18 Responses to “Poll: Greatest Movie Ever”

  1. *the* best is a weighty title but American Beauty is definitely on my short list.

  2. This is right up my alley, since I put together a list of my top 250 films (the top 50).

    Now I can’t really reproduce that list here because you’re asking a slightly different question – one I interpret as the artistically greatest movie. Here is my short list:

    Persona (1966, Bergman), Seven Samaurai (1954, Kurosawa), Night of the Hunter (1955, Laughton), Last Year at Marienbad (1961, Resnais), Hiroshima Mon Amor (1959, Resnais), Le Samouraï (1967, Melville), Passion of Joan of Arc (1928, Dreyer), M (1931, Lang), Aguirre, Wrath of God (1973, Herzog), The Godfather (1972, Coppola), Lion in Winter (1968, Harvey), Casablanca (1942, Curtiz) and Chinatown (1974, Polanski).

    If I were forced to pick, I’d probably pick Casablanca even though it is a really conventional choice. While I have watched each of those films multiple times, it’s one of the few ones that is just as clever and fun after viewing 50 or 100.

    (Note: most of mine are subtitled, and thus would also kill your screen).

  3. p.s. Beyond the Valley of the Dolls? Were they serious? Have they actually watched it? OMG – one of my bottom 20 movies of all time. Seriously – one of the biggest steaming pile of crap movies I’ve ever seen and I like Roger Ebert.

  4. Well, the person who picked it ran the Bad Video Board at my college, and has a great appreciation for classically “bad” movies…and an offbeat sense of aesthetics, in general. But I haven’t seen it.

  5. Somehow, that is the perfect context to justify that selection.

  6. 2001: A Space Odyssey

  7. All I’m going to say is that I can’t believe some of the choices for best movie listed here…I found a lot of them unwatchable, including “American Beauty.”
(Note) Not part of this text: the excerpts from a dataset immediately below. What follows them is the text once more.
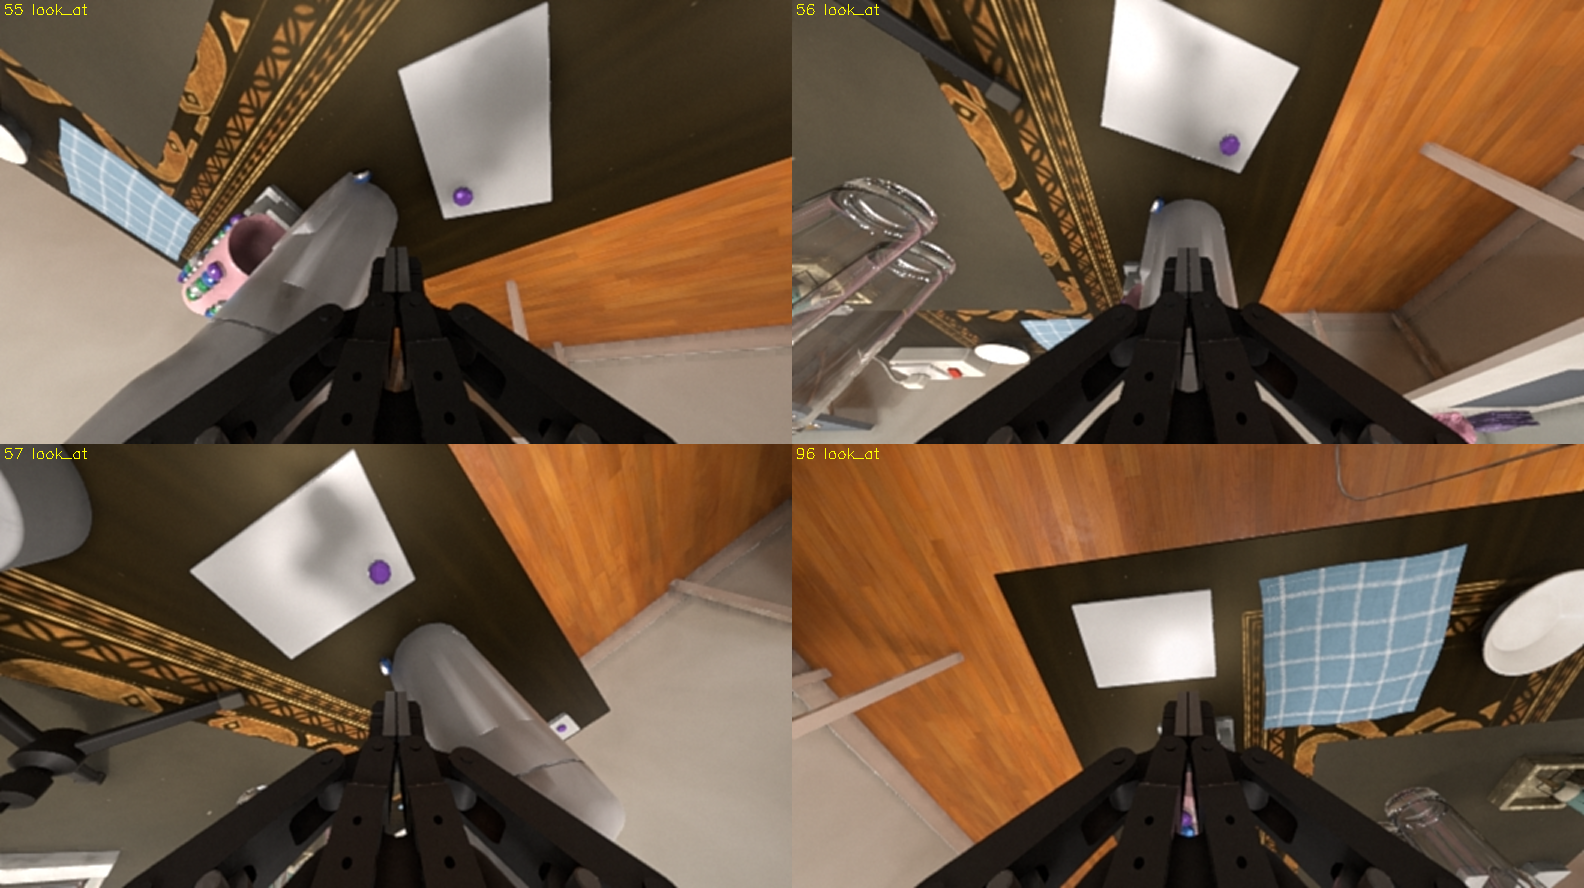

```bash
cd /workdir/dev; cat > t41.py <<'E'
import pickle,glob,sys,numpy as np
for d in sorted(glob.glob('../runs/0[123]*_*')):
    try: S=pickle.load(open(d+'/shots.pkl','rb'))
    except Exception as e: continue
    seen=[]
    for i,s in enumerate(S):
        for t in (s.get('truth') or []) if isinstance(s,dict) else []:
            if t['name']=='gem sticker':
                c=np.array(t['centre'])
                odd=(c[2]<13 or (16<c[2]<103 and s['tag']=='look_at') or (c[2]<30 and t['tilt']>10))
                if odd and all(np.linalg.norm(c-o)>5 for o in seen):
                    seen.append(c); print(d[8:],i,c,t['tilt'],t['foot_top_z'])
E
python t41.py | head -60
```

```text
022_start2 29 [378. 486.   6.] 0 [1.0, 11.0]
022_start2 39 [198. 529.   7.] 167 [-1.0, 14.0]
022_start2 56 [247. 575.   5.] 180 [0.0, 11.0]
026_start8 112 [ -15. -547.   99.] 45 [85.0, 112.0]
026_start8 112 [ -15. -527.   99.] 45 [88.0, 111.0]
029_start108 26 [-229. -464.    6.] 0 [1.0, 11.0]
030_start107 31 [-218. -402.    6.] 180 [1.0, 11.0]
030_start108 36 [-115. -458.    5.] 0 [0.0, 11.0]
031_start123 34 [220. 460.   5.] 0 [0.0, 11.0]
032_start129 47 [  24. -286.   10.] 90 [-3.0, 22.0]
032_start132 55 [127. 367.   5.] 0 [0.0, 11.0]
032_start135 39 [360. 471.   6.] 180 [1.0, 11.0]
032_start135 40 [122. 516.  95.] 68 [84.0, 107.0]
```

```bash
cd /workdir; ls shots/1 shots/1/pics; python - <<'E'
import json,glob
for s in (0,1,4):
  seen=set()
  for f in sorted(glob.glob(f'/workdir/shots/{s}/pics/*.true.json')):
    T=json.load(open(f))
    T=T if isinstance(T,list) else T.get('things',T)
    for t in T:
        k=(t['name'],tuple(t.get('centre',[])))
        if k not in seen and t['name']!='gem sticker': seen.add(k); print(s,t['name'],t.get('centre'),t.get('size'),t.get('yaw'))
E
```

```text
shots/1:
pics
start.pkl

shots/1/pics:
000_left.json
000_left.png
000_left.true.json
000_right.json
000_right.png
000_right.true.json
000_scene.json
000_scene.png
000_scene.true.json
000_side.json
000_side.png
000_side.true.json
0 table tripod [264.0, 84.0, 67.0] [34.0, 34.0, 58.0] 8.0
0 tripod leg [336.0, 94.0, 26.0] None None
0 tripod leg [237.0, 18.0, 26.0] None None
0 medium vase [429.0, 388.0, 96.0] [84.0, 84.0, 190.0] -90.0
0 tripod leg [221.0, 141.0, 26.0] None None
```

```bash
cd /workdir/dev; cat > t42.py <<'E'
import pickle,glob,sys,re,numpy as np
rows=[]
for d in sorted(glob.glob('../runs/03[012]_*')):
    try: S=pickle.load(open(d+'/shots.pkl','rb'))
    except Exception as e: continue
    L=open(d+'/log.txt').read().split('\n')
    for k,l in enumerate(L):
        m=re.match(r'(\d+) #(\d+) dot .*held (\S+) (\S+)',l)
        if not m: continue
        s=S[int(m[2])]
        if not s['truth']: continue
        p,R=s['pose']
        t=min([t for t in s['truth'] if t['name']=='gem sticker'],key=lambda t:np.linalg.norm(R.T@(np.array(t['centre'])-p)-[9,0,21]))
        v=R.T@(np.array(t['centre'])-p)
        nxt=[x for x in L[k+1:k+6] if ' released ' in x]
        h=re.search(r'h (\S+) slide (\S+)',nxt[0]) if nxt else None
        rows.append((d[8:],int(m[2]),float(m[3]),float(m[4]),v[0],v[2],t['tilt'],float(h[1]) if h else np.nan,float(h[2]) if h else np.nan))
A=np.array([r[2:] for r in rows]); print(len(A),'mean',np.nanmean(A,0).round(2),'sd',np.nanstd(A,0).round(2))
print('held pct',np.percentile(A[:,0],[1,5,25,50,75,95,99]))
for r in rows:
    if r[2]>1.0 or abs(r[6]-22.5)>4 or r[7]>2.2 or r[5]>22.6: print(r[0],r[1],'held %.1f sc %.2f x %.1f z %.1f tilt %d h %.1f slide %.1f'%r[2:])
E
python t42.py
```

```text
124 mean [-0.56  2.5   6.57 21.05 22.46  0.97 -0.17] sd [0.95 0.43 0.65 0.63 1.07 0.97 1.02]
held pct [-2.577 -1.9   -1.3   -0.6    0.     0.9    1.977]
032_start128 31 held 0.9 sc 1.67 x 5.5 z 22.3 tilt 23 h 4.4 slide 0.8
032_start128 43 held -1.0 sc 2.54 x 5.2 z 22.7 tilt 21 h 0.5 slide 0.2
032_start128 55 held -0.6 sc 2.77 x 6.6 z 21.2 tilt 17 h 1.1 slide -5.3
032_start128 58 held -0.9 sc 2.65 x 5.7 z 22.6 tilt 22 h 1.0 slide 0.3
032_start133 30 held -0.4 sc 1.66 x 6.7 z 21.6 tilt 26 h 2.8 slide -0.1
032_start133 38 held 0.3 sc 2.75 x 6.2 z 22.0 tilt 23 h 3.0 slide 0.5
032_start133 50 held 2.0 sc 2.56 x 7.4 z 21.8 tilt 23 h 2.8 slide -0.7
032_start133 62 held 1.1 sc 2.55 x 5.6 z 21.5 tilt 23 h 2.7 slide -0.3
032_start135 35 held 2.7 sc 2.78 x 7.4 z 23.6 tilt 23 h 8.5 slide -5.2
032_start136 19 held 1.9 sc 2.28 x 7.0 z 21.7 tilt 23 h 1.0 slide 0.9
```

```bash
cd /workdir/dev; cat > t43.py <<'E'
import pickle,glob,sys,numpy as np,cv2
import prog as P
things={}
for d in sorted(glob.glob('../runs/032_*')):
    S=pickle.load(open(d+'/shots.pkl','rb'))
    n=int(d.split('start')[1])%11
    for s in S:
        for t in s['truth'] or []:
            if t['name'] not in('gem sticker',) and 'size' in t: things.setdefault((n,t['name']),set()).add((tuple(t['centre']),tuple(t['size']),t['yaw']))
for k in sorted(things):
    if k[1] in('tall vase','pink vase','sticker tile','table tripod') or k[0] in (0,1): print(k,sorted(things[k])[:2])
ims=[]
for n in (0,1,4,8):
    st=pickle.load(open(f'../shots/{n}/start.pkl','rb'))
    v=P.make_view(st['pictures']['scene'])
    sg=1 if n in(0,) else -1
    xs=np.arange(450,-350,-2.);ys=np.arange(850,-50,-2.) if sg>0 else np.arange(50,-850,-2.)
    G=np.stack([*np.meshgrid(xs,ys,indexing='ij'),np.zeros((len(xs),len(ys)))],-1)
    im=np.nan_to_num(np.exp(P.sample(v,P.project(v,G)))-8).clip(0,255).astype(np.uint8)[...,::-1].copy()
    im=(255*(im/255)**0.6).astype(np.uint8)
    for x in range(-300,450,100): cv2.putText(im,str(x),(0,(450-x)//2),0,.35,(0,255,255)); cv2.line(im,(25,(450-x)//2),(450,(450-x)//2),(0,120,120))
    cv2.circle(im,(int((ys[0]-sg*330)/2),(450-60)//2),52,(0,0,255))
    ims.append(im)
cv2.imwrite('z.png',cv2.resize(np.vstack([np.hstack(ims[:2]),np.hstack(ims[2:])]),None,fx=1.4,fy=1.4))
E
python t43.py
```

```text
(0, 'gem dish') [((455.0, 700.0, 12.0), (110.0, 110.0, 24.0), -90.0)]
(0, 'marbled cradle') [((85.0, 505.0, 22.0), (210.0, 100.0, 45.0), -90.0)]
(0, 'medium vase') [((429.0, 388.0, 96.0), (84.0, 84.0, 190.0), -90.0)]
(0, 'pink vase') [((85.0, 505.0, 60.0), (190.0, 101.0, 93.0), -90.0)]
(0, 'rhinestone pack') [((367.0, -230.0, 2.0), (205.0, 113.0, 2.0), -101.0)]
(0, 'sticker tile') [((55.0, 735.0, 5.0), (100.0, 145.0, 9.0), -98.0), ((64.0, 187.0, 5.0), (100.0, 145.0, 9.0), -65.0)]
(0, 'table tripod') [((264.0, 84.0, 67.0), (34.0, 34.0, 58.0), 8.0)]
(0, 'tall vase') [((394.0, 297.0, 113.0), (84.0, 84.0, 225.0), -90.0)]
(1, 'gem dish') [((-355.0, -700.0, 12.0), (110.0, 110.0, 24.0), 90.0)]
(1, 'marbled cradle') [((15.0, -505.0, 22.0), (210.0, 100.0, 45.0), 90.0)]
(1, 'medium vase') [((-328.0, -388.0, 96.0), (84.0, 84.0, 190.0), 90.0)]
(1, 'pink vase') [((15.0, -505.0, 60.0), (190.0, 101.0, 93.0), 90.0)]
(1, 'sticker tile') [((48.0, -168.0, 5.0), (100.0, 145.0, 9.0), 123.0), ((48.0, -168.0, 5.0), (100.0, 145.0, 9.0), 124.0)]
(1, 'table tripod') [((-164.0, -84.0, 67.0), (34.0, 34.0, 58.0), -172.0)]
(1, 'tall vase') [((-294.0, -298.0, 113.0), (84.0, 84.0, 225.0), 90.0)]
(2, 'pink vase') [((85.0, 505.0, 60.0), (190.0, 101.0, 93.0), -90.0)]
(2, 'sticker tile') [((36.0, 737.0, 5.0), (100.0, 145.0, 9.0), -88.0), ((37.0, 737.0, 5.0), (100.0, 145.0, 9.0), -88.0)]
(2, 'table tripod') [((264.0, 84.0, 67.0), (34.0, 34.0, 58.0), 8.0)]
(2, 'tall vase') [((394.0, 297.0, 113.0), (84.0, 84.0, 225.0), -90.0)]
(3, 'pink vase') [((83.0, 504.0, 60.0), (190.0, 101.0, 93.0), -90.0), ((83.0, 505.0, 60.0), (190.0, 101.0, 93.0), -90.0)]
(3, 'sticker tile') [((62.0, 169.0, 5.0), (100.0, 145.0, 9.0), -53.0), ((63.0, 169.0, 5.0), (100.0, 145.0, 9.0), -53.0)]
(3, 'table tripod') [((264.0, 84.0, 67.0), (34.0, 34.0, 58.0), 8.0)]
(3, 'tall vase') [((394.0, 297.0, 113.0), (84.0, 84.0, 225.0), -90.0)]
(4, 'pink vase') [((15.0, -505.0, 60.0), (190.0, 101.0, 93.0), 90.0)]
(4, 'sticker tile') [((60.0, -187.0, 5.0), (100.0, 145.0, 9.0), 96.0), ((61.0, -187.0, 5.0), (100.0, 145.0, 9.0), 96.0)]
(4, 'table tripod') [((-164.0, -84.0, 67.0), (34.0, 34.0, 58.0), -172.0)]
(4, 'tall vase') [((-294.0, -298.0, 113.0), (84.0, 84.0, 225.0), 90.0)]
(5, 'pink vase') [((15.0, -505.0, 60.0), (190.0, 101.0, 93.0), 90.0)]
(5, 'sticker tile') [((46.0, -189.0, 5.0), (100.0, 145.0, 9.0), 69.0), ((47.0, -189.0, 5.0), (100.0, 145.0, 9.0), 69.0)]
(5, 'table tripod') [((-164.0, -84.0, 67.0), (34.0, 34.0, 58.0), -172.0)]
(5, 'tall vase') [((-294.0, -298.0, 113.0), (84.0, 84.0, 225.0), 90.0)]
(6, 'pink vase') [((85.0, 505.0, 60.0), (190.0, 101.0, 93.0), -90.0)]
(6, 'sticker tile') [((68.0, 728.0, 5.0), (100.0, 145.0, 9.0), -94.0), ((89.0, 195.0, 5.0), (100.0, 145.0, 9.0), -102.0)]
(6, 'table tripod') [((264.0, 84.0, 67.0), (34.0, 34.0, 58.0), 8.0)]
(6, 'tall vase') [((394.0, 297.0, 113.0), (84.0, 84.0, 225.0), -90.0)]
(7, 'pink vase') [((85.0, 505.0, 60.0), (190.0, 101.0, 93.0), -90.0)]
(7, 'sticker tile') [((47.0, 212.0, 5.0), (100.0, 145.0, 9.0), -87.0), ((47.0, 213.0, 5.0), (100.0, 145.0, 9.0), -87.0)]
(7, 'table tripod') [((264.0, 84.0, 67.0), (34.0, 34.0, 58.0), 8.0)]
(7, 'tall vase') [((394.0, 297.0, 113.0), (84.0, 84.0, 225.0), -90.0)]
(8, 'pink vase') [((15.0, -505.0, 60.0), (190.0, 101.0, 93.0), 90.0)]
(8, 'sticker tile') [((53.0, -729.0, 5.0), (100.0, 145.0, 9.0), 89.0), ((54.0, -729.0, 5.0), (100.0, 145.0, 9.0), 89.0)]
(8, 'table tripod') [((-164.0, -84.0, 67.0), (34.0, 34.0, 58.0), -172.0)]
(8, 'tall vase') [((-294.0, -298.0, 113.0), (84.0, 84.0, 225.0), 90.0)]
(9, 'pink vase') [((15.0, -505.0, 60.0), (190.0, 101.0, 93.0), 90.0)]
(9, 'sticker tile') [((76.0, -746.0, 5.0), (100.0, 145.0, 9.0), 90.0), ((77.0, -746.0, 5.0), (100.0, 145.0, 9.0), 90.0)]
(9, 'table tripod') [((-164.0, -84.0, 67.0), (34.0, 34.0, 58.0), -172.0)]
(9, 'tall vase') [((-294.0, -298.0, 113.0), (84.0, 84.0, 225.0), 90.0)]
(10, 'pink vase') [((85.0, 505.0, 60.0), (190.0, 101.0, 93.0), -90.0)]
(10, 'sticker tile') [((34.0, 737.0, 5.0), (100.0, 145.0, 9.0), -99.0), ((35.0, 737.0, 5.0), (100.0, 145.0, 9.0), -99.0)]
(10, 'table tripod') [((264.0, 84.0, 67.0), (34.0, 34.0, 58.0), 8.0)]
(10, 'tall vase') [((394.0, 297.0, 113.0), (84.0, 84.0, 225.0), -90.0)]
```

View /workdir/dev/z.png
    My choices in no order:

    Lawrence of Arabia
    Wings of Desire
    F for Fake
    La Strada
    Kurosawa’s Dreams
    Sleuth (which I hear is being remade…?)
    Pulp Fiction (guilty pleasure)

  8. McCabe and Mrs. Miller, The Long Goodbye (Elliot Gould in a Raymond Chandler story updated to Los Angeles in the early seventies? It actually works really well), Jean Cocteau’s Beauty and the Beast, The Discreet Charm of the Bourgeoisie, Belle du Jour, Afterlife (from Japan, the best film ever made about heaven), La Ley del Deseo aka Law of Desire (Almodovar’s best film: don’t let anyone tell you any different), Jane Campion’s An Angel at My Table (based on an autobiography of a New Zealand writer. It’s a better, more nuanced portrait of girls, sisterly relationships, mental illness, poverty and the life of women artists than any other film you’ve ever seen.), Intimacy (as close to pornography as two great, great actors have ever come–so to speak. Adultery and divorce based on writing by Hanif Kureshi), Long Night’s Journey into Day (documentary about South Africa’s Truth and Reconciliation Commission, directed by an out dyke), You and Me and Everyone We Know (beautiful, sometimes wrenching portraits of adolescence and childhood along with the most outrageous sex chat ever devised by a six year-old: ))((, indeed), The Lives of Others (a great love story amid government-sanctioned spying of citizenry in East Germany a few years before reunification), Lilies (queer take on memory, murder, love, repression, Jean Genet and… cross-cultural/gender casting in Quebec early in the twentieth century), The Makioka Sisters (portrait of a wealthy family in Japan during World War II, though the film barely mentions the war. The quiet, pretty, “traditional” sister shows she has a will of iron when she refuses each of the long line of dorks her family arranges for her to marry), When Billy Broke His Head (documentary about disability made by a man who suffered brain damage in a motor scooter accident) and Atarnajuat the adaptation of an Inuit legend, three hours of action-adventure, murder, jealousy, adultery and “evil”: a mysterious stranger whose visits are brief, unexpected and terrifying. I’ve spent a lot of my life in movie theaters.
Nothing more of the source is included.